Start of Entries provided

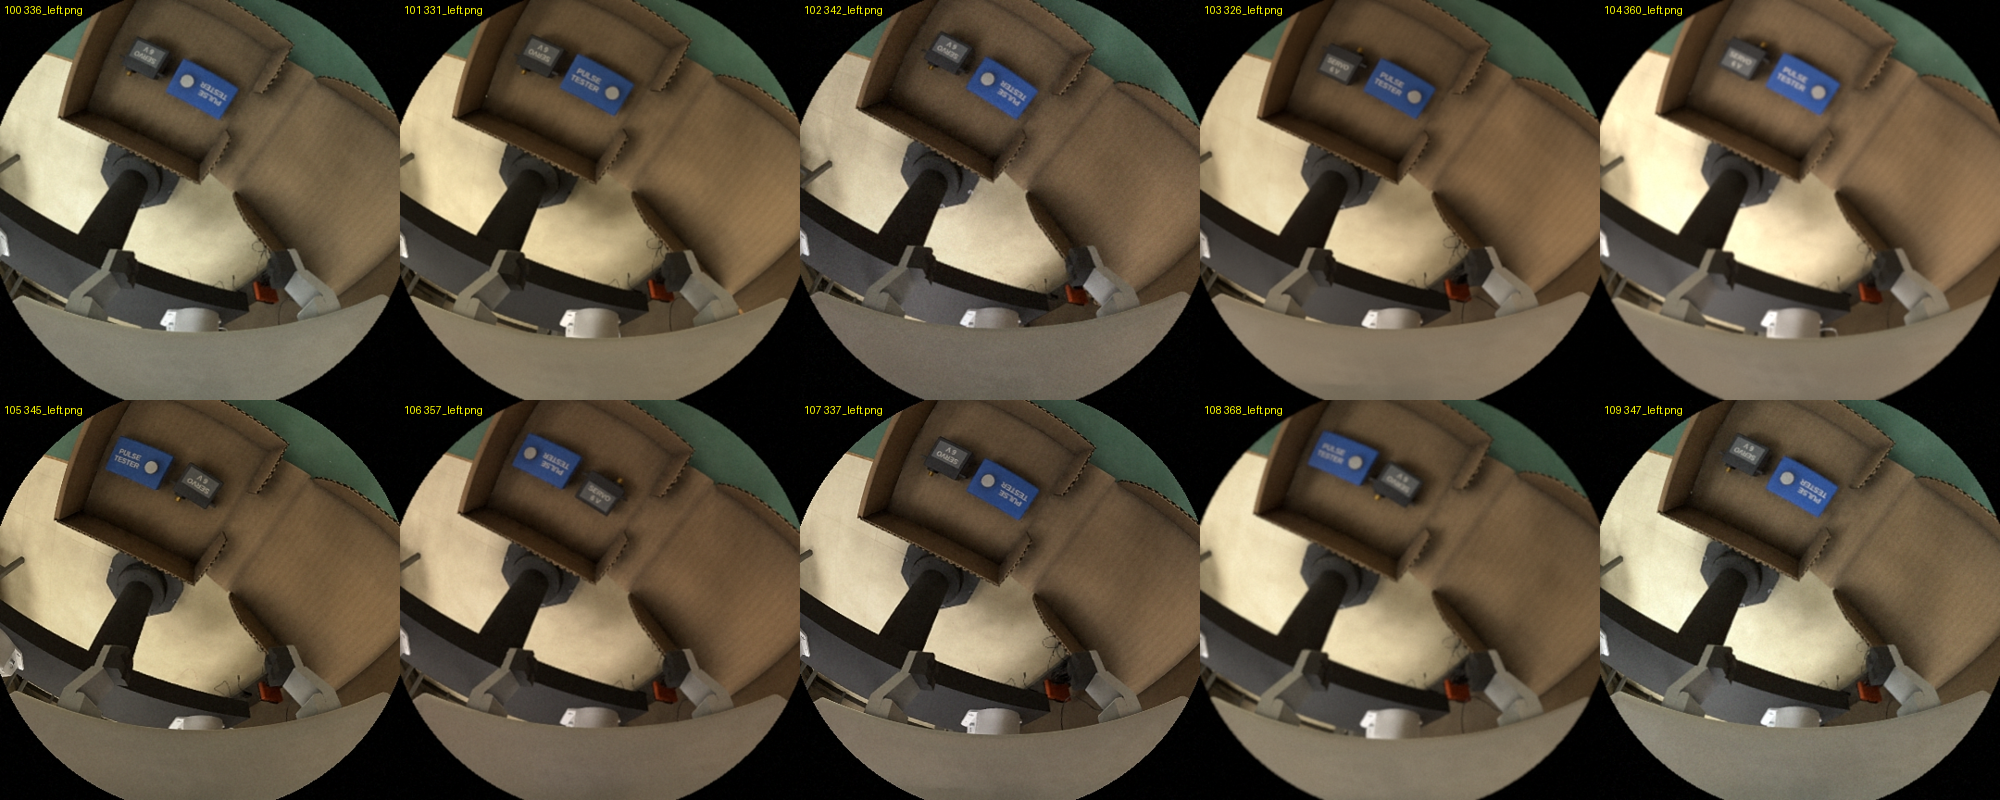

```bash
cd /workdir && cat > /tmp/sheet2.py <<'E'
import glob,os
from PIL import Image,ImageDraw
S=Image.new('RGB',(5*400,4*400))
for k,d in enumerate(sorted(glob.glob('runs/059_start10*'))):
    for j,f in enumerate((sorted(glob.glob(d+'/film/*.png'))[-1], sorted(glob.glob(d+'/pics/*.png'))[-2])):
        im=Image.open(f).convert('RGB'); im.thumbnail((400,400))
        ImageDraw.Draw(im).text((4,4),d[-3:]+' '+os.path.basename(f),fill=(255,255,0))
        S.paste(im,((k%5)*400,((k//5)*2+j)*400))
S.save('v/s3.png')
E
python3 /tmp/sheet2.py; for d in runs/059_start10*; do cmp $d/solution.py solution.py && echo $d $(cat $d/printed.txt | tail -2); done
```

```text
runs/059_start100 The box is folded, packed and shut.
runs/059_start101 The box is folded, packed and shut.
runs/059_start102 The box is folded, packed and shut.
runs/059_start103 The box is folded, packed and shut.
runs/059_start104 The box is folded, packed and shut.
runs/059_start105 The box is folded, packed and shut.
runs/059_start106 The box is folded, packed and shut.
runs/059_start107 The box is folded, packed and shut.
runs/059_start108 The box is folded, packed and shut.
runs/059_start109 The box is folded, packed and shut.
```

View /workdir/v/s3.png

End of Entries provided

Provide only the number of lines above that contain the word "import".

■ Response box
2